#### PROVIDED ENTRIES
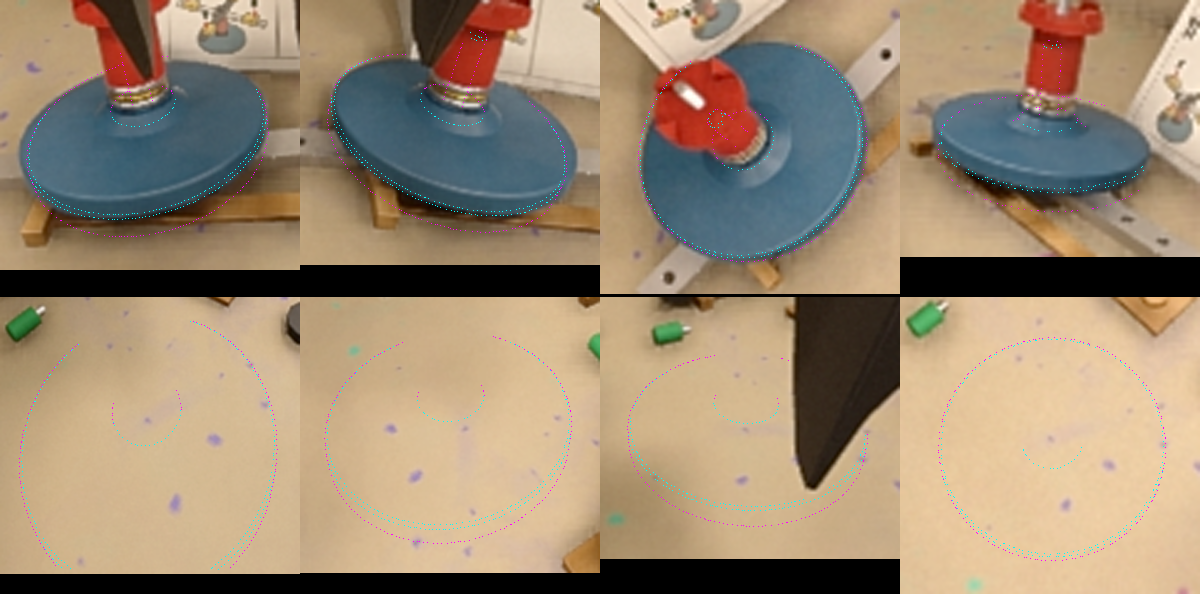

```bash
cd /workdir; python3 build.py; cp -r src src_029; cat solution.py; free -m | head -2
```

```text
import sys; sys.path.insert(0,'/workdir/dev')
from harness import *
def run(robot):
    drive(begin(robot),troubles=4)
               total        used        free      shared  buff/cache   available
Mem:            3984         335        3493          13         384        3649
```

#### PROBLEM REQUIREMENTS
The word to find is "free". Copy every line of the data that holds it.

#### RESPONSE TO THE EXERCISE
cd /workdir; python3 build.py; cp -r src src_029; cat solution.py; free -m | head -2
               total        used        free      shared  buff/cache   available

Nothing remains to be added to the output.